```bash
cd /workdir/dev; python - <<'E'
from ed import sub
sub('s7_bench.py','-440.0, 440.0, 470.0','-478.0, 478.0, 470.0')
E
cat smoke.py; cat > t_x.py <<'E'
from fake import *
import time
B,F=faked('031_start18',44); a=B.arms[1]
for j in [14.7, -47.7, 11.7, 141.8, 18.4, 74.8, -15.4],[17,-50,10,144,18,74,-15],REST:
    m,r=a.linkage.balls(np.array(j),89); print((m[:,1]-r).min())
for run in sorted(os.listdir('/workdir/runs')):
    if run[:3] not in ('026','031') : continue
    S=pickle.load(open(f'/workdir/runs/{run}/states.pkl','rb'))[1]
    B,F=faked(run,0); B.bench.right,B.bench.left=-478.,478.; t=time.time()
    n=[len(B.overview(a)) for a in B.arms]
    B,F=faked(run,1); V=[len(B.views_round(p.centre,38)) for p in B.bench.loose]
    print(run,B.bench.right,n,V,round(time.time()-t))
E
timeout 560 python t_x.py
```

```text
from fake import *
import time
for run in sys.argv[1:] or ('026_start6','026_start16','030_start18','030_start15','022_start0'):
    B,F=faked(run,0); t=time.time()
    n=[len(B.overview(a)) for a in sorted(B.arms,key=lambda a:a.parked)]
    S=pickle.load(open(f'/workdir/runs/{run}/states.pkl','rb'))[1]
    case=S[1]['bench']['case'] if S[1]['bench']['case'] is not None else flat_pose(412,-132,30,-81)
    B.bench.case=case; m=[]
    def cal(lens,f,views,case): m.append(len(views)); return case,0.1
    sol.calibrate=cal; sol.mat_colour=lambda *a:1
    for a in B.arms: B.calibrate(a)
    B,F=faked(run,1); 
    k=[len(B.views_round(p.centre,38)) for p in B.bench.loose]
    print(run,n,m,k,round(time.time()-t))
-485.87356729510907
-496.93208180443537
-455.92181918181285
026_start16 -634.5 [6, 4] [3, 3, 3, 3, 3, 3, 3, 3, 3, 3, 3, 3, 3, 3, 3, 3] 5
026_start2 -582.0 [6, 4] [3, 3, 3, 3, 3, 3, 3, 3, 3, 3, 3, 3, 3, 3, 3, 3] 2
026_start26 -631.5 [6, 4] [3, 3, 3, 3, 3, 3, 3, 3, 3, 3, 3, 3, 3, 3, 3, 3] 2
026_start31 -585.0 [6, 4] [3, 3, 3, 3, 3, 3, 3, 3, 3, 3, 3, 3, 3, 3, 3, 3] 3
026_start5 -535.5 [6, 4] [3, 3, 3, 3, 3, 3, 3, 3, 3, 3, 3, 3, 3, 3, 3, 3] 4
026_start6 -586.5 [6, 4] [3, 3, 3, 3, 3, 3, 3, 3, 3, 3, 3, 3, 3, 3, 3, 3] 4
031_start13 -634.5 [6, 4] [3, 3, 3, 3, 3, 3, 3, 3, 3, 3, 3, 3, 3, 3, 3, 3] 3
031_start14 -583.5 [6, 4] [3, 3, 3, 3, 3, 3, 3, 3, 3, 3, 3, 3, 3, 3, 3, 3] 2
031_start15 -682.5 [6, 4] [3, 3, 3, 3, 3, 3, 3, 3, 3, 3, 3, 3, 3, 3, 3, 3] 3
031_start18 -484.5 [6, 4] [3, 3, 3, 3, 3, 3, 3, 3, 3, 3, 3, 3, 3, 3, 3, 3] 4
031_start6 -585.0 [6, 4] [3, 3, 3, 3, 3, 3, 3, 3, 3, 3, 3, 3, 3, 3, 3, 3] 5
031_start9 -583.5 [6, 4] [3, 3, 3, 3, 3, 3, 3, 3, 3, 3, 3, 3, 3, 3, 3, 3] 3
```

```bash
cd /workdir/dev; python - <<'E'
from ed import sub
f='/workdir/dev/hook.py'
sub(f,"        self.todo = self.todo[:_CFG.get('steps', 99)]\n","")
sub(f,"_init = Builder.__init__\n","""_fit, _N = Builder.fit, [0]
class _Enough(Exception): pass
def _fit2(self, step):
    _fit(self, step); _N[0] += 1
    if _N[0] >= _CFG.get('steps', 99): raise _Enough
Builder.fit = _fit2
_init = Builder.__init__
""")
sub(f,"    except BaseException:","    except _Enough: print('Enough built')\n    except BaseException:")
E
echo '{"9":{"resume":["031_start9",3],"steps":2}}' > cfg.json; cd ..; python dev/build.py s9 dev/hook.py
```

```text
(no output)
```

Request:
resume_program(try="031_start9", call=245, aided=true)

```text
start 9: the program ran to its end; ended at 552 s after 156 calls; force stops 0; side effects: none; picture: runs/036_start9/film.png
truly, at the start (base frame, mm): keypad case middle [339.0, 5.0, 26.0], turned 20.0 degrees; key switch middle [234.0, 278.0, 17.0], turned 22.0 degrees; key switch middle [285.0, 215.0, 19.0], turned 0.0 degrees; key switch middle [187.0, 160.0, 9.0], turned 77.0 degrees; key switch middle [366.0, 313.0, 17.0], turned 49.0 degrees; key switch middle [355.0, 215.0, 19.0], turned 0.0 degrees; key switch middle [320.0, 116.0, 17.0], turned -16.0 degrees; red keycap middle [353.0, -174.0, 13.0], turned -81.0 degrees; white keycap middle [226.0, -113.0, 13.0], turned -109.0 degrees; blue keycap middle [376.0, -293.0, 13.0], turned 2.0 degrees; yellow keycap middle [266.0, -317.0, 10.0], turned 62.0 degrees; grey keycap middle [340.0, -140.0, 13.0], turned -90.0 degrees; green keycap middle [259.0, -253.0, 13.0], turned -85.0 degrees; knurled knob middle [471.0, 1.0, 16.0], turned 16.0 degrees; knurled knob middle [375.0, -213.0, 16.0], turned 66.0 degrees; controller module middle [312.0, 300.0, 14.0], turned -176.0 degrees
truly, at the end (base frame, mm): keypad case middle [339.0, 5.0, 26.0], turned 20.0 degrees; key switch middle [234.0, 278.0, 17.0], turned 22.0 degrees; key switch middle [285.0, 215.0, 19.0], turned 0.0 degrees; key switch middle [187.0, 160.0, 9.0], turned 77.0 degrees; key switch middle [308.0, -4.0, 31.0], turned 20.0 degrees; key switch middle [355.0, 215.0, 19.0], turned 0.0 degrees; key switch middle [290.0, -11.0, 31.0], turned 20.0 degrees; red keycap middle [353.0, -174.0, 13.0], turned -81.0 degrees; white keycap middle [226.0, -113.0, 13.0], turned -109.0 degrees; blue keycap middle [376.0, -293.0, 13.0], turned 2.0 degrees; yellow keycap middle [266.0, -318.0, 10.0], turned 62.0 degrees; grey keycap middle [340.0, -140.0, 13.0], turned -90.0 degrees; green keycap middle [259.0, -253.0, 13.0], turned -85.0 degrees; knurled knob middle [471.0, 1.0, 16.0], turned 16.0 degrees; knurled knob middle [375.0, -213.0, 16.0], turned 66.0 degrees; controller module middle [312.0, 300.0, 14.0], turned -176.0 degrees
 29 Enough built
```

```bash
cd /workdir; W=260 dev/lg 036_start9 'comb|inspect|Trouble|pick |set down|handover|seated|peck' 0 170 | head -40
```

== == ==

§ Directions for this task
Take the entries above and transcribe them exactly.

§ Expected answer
```bash
cd /workdir/dev; python - <<'E'
from ed import sub
sub('s7_bench.py','-440.0, 440.0, 470.0','-478.0, 478.0, 470.0')
E
cat smoke.py; cat > t_x.py <<'E'
from fake import *
import time
B,F=faked('031_start18',44); a=B.arms[1]
for j in [14.7, -47.7, 11.7, 141.8, 18.4, 74.8, -15.4],[17,-50,10,144,18,74,-15],REST:
    m,r=a.linkage.balls(np.array(j),89); print((m[:,1]-r).min())
for run in sorted(os.listdir('/workdir/runs')):
    if run[:3] not in ('026','031') : continue
    S=pickle.load(open(f'/workdir/runs/{run}/states.pkl','rb'))[1]
    B,F=faked(run,0); B.bench.right,B.bench.left=-478.,478.; t=time.time()
    n=[len(B.overview(a)) for a in B.arms]
    B,F=faked(run,1); V=[len(B.views_round(p.centre,38)) for p in B.bench.loose]
    print(run,B.bench.right,n,V,round(time.time()-t))
E
timeout 560 python t_x.py
```

```text
from fake import *
import time
for run in sys.argv[1:] or ('026_start6','026_start16','030_start18','030_start15','022_start0'):
    B,F=faked(run,0); t=time.time()
    n=[len(B.overview(a)) for a in sorted(B.arms,key=lambda a:a.parked)]
    S=pickle.load(open(f'/workdir/runs/{run}/states.pkl','rb'))[1]
    case=S[1]['bench']['case'] if S[1]['bench']['case'] is not None else flat_pose(412,-132,30,-81)
    B.bench.case=case; m=[]
    def cal(lens,f,views,case): m.append(len(views)); return case,0.1
    sol.calibrate=cal; sol.mat_colour=lambda *a:1
    for a in B.arms: B.calibrate(a)
    B,F=faked(run,1); 
    k=[len(B.views_round(p.centre,38)) for p in B.bench.loose]
    print(run,n,m,k,round(time.time()-t))
-485.87356729510907
-496.93208180443537
-455.92181918181285
026_start16 -634.5 [6, 4] [3, 3, 3, 3, 3, 3, 3, 3, 3, 3, 3, 3, 3, 3, 3, 3] 5
026_start2 -582.0 [6, 4] [3, 3, 3, 3, 3, 3, 3, 3, 3, 3, 3, 3, 3, 3, 3, 3] 2
026_start26 -631.5 [6, 4] [3, 3, 3, 3, 3, 3, 3, 3, 3, 3, 3, 3, 3, 3, 3, 3] 2
026_start31 -585.0 [6, 4] [3, 3, 3, 3, 3, 3, 3, 3, 3, 3, 3, 3, 3, 3, 3, 3] 3
026_start5 -535.5 [6, 4] [3, 3, 3, 3, 3, 3, 3, 3, 3, 3, 3, 3, 3, 3, 3, 3] 4
026_start6 -586.5 [6, 4] [3, 3, 3, 3, 3, 3, 3, 3, 3, 3, 3, 3, 3, 3, 3, 3] 4
031_start13 -634.5 [6, 4] [3, 3, 3, 3, 3, 3, 3, 3, 3, 3, 3, 3, 3, 3, 3, 3] 3
031_start14 -583.5 [6, 4] [3, 3, 3, 3, 3, 3, 3, 3, 3, 3, 3, 3, 3, 3, 3, 3] 2
031_start15 -682.5 [6, 4] [3, 3, 3, 3, 3, 3, 3, 3, 3, 3, 3, 3, 3, 3, 3, 3] 3
031_start18 -484.5 [6, 4] [3, 3, 3, 3, 3, 3, 3, 3, 3, 3, 3, 3, 3, 3, 3, 3] 4
031_start6 -585.0 [6, 4] [3, 3, 3, 3, 3, 3, 3, 3, 3, 3, 3, 3, 3, 3, 3, 3] 5
031_start9 -583.5 [6, 4] [3, 3, 3, 3, 3, 3, 3, 3, 3, 3, 3, 3, 3, 3, 3, 3] 3
```

```bash
cd /workdir/dev; python - <<'E'
from ed import sub
f='/workdir/dev/hook.py'
sub(f,"        self.todo = self.todo[:_CFG.get('steps', 99)]\n","")
sub(f,"_init = Builder.__init__\n","""_fit, _N = Builder.fit, [0]
class _Enough(Exception): pass
def _fit2(self, step):
    _fit(self, step); _N[0] += 1
    if _N[0] >= _CFG.get('steps', 99): raise _Enough
Builder.fit = _fit2
_init = Builder.__init__
""")
sub(f,"    except BaseException:","    except _Enough: print('Enough built')\n    except BaseException:")
E
echo '{"9":{"resume":["031_start9",3],"steps":2}}' > cfg.json; cd ..; python dev/build.py s9 dev/hook.py
```

```text
(no output)
```

Request:
resume_program(try="031_start9", call=245, aided=true)

```text
start 9: the program ran to its end; ended at 552 s after 156 calls; force stops 0; side effects: none; picture: runs/036_start9/film.png
truly, at the start (base frame, mm): keypad case middle [339.0, 5.0, 26.0], turned 20.0 degrees; key switch middle [234.0, 278.0, 17.0], turned 22.0 degrees; key switch middle [285.0, 215.0, 19.0], turned 0.0 degrees; key switch middle [187.0, 160.0, 9.0], turned 77.0 degrees; key switch middle [366.0, 313.0, 17.0], turned 49.0 degrees; key switch middle [355.0, 215.0, 19.0], turned 0.0 degrees; key switch middle [320.0, 116.0, 17.0], turned -16.0 degrees; red keycap middle [353.0, -174.0, 13.0], turned -81.0 degrees; white keycap middle [226.0, -113.0, 13.0], turned -109.0 degrees; blue keycap middle [376.0, -293.0, 13.0], turned 2.0 degrees; yellow keycap middle [266.0, -317.0, 10.0], turned 62.0 degrees; grey keycap middle [340.0, -140.0, 13.0], turned -90.0 degrees; green keycap middle [259.0, -253.0, 13.0], turned -85.0 degrees; knurled knob middle [471.0, 1.0, 16.0], turned 16.0 degrees; knurled knob middle [375.0, -213.0, 16.0], turned 66.0 degrees; controller module middle [312.0, 300.0, 14.0], turned -176.0 degrees
truly, at the end (base frame, mm): keypad case middle [339.0, 5.0, 26.0], turned 20.0 degrees; key switch middle [234.0, 278.0, 17.0], turned 22.0 degrees; key switch middle [285.0, 215.0, 19.0], turned 0.0 degrees; key switch middle [187.0, 160.0, 9.0], turned 77.0 degrees; key switch middle [308.0, -4.0, 31.0], turned 20.0 degrees; key switch middle [355.0, 215.0, 19.0], turned 0.0 degrees; key switch middle [290.0, -11.0, 31.0], turned 20.0 degrees; red keycap middle [353.0, -174.0, 13.0], turned -81.0 degrees; white keycap middle [226.0, -113.0, 13.0], turned -109.0 degrees; blue keycap middle [376.0, -293.0, 13.0], turned 2.0 degrees; yellow keycap middle [266.0, -318.0, 10.0], turned 62.0 degrees; grey keycap middle [340.0, -140.0, 13.0], turned -90.0 degrees; green keycap middle [259.0, -253.0, 13.0], turned -85.0 degrees; knurled knob middle [471.0, 1.0, 16.0], turned 16.0 degrees; knurled knob middle [375.0, -213.0, 16.0], turned 66.0 degrees; controller module middle [312.0, 300.0, 14.0], turned -176.0 degrees
 29 Enough built
```

```bash
cd /workdir; W=260 dev/lg 036_start9 'comb|inspect|Trouble|pick |set down|handover|seated|peck' 0 170 | head -40
```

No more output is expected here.